A negative childhood bore the outcome of the exact opposite. A woman who embodies the word POSITIVE to the core. Why? How can someone who endured trauma, cultural identity confusion, and emotional abuse be the exact opposite?
“Nobody ever asked me how I was doing. I was a kid and nobody ever asked. Everything that I was told about myself, the four lies: worthless, white-washed, over-emotional, and unwanted. Because I believed those things, I learned that I was Latina, resilient, compassionate, and a survivor.” Those last four words are what guided our sweet, bright, passionate light to Adelante.
Today, Itzel is a Youth Facilitator in the Adelante Mujeres Chicas Youth Development Program, where she is on a mission to empower Latina youth in Oregon.
“So why youth, and why Adelante?” I asked her.
“We forget the kids… they’re my why. I didn’t have anyone, and I want to be there for them.”
She wishes to create a space for the girls in Chicas to just be girls, and if they feel like sharing their stories or trouble, or joys, they are able to do so and she will listen and validate them and their emotions.
“I want girls to be able to come into session and unload. There’s something that brings them back, a connection that is special in this program. I want them to be comfortable with themselves earlier on in life rather than later, and I want to be that person that is like their older sister. A positive Latina role model.”

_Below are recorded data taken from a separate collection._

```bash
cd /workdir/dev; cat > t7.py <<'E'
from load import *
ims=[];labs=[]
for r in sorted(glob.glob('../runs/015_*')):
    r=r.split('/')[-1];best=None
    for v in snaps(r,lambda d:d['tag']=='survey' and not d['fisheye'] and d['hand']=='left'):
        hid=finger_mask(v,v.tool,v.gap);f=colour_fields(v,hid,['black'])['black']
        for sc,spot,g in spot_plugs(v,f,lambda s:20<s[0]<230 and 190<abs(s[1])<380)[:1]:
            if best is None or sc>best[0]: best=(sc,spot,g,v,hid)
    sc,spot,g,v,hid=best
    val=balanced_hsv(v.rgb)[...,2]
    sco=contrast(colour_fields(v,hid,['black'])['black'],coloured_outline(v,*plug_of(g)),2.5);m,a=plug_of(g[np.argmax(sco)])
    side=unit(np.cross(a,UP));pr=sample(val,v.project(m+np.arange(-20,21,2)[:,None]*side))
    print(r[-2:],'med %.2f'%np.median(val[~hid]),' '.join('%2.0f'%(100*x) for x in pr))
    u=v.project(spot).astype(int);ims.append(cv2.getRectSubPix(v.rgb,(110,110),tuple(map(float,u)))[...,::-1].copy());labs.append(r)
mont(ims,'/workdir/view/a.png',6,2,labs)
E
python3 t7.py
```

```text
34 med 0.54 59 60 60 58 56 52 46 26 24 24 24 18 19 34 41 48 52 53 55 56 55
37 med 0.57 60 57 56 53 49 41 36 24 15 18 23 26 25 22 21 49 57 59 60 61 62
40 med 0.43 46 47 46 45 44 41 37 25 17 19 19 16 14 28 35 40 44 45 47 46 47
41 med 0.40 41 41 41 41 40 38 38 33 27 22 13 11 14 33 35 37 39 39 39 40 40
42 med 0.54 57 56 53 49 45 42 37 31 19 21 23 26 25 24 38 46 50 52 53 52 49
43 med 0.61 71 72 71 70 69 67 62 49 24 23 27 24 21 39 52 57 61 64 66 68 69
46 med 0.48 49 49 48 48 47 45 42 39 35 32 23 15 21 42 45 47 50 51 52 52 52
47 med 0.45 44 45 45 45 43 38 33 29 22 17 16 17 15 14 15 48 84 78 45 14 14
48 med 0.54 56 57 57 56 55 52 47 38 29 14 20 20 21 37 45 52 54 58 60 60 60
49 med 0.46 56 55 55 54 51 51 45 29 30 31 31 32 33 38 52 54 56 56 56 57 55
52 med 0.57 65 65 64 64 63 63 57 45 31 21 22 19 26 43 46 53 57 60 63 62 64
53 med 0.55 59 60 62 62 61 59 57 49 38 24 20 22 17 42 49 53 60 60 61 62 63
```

I sit here across from the most beautiful monarch butterfly whose taken a long time to migrate into who she is today. But her colors are radiant, and her voice is one to reckon with. She’s a fighter and she does it all with love. For all of you out there reading, this piece is for you. It’s for your sister, it’s for your daughter, it is for all of the Itzels out there.
Carmen Walsh is a Chicas Youth Development Advocate at Adelante Mujeres. She has been writing short stories and poems almost all her life. She finds that putting words down on paper is therapeutic and crucial for us to connect as humans. Paired with coffee, nothing else could be better.